Big Swiss(46)
“Flavia,” Big Swiss said.
“This round is on me,” he said. “Salut.”
He played it cool and wandered away. Big Swiss plopped two cubes into her wine and took a dainty sip. The thing to do now, Greta decided, was to be as off-putting as possible so that Big Swiss never contacted her again.
“Nice sweater meat,” Greta said.
“Thanks,” Big Swiss said, oblivious.
“I can see your… pillow corners,” Greta said. “If you know what I mean.”
Who was this? A shitty nine-year-old?
“My what?”
“Your Freudian nips,” Greta said.
Big Swiss’s eyes widened. “Have you been here all afternoon?”
“I beg your pardon,” Greta said, “but I’ve been here twenty minutes. I typed all day. I transcribed a very intense interview with an extremely famous person.”
What was more off-putting than name-dropping? Nothing in the world. Her choices, as far as local celebrities: Daniel Day-Lewis, Jessica Lange, Claire Danes, Parker Posey— “How’s the pay?”
“Who?” Greta asked, confused.
“It must pay pretty well,” Big Swiss said slowly.

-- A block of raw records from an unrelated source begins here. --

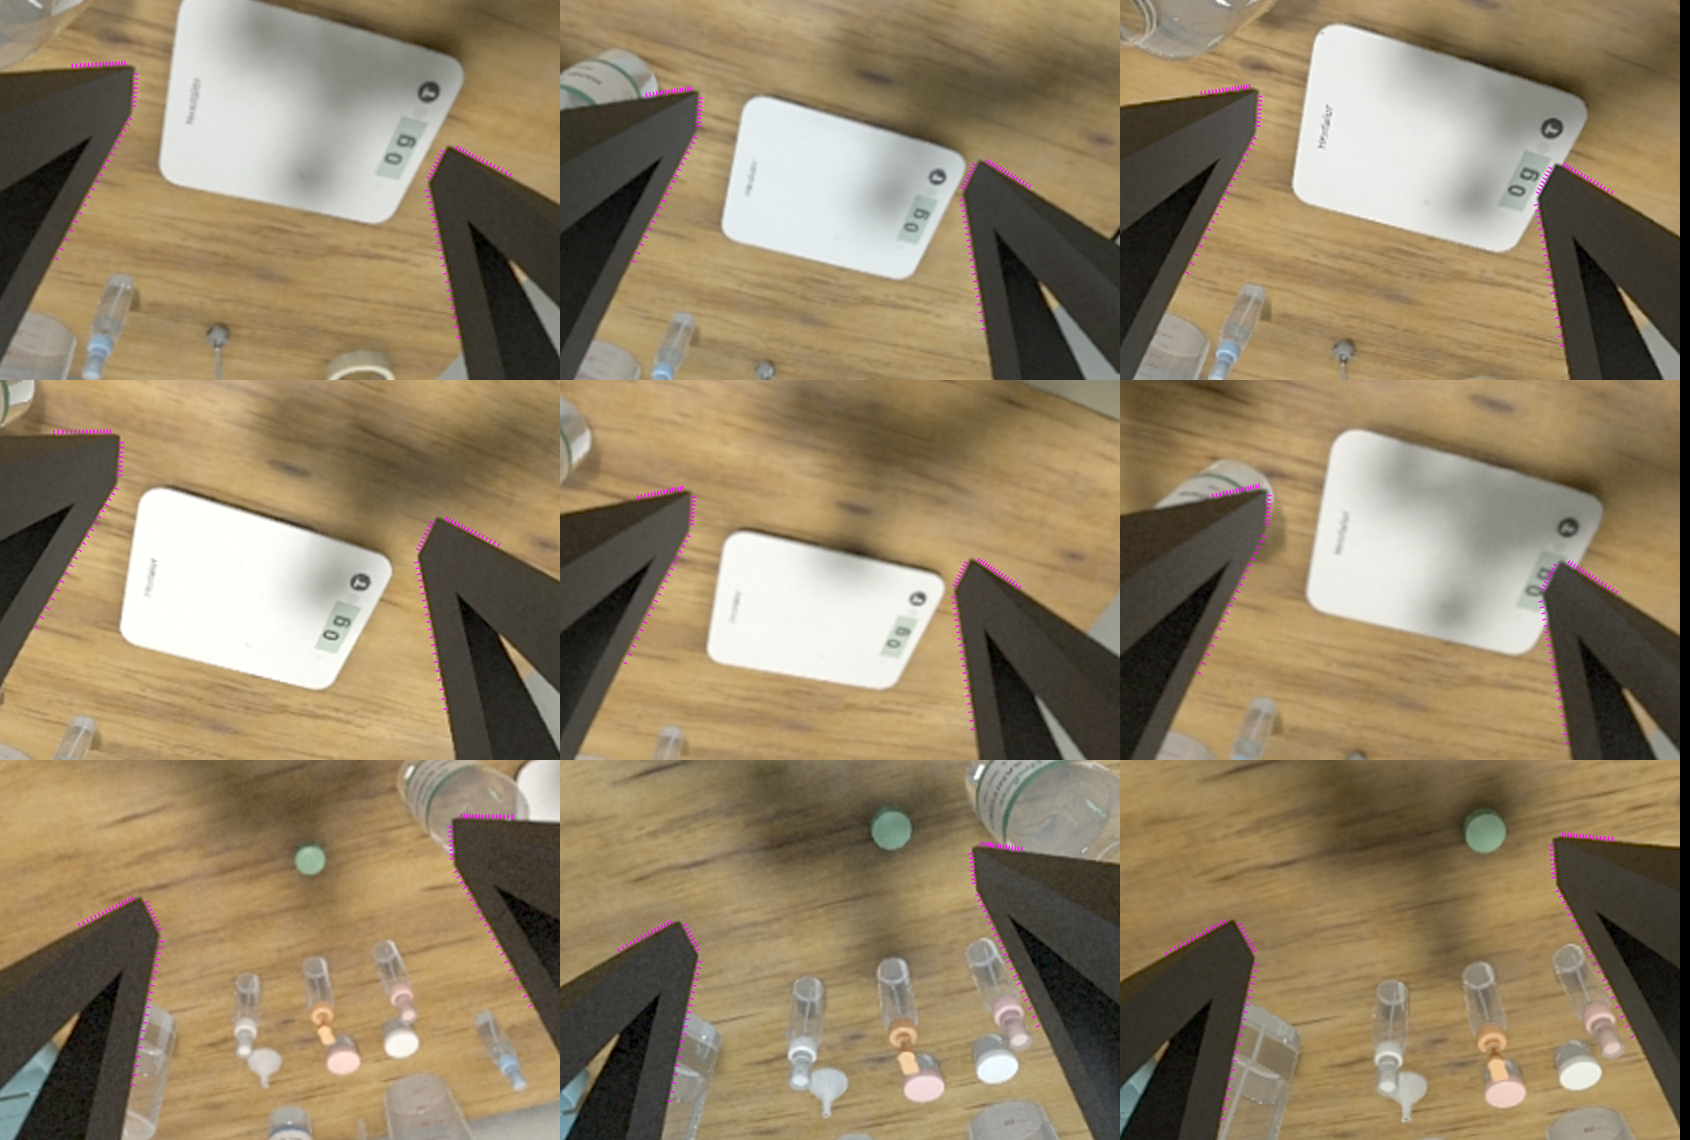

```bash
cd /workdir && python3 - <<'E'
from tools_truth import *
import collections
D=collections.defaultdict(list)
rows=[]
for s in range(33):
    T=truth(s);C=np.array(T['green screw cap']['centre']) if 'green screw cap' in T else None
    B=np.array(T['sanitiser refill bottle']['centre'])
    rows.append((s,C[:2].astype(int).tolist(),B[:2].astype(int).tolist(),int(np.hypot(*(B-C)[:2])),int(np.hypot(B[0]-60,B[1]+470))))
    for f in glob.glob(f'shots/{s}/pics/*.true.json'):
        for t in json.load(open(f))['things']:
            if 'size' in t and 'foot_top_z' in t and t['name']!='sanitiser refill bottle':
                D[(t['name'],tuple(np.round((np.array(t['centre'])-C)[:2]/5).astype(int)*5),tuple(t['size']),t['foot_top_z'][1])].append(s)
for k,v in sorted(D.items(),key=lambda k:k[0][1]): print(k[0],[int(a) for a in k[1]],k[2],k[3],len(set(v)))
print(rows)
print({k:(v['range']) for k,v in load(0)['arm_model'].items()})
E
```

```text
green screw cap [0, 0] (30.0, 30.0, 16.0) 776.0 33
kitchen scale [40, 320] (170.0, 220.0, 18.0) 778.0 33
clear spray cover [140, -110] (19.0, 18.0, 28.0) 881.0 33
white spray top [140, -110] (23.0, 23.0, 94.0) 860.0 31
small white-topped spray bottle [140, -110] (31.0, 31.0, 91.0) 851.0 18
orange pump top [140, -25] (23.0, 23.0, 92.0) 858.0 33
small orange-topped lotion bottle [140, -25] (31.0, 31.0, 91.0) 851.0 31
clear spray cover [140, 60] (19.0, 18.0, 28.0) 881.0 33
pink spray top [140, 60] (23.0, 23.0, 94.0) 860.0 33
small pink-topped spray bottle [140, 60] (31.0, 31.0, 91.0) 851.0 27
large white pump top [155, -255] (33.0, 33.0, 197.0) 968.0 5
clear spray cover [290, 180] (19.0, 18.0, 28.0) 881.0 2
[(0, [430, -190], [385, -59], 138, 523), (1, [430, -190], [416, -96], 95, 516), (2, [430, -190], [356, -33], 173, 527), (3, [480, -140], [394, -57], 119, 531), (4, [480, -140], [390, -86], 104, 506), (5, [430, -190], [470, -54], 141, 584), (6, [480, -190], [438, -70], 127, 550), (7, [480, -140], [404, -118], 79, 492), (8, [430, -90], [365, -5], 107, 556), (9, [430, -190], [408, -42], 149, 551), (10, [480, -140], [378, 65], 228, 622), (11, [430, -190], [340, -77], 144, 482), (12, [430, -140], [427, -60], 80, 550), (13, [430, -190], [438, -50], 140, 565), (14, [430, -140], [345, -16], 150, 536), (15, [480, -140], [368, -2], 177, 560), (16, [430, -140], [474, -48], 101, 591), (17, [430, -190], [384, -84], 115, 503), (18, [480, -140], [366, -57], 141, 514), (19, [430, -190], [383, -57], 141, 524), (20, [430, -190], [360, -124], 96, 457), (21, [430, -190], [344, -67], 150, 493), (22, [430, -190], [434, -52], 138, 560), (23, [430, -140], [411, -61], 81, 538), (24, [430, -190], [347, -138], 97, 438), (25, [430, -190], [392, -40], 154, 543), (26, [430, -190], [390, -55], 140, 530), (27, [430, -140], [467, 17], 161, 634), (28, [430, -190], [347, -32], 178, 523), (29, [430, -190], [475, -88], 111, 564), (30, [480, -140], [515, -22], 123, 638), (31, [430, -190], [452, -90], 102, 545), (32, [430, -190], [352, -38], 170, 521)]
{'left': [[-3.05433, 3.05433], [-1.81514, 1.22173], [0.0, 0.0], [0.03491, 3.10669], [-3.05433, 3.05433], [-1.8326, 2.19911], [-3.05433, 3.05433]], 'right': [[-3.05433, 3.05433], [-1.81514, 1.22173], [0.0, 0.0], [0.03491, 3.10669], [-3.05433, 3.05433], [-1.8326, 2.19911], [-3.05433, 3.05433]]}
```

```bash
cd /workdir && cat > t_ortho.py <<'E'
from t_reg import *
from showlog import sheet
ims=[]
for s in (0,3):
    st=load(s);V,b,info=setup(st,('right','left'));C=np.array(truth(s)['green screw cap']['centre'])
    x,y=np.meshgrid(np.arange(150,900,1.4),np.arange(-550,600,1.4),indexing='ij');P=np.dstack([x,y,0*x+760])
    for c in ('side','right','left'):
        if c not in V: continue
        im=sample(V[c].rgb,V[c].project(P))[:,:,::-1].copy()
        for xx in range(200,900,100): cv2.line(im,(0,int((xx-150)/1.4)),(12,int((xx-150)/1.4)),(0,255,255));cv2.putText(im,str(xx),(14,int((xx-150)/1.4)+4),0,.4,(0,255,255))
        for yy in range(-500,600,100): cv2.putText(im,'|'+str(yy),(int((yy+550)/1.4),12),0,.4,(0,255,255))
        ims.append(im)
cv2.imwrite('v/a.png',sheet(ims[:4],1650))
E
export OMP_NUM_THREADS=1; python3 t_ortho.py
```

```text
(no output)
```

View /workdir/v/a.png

“Oh,” Greta said. “Yeah, no, not really. I’m, like, drowning in debt. But I’ve lived hand-to-mouth my entire life, so I’m used to it. I wouldn’t know what to do with money except piss it away as quickly as possible.”
A lifelong romance with poverty. Meow, kitty.
“Have you always been a transcriber?”
Greta shook her head. “I’ve been a pharm tech, waitress, data-entry clerk, barista, ice-cream scooper, pizza slinger.”
“I’ve always wondered if people who work from home bother to get dressed,” Big Swiss said.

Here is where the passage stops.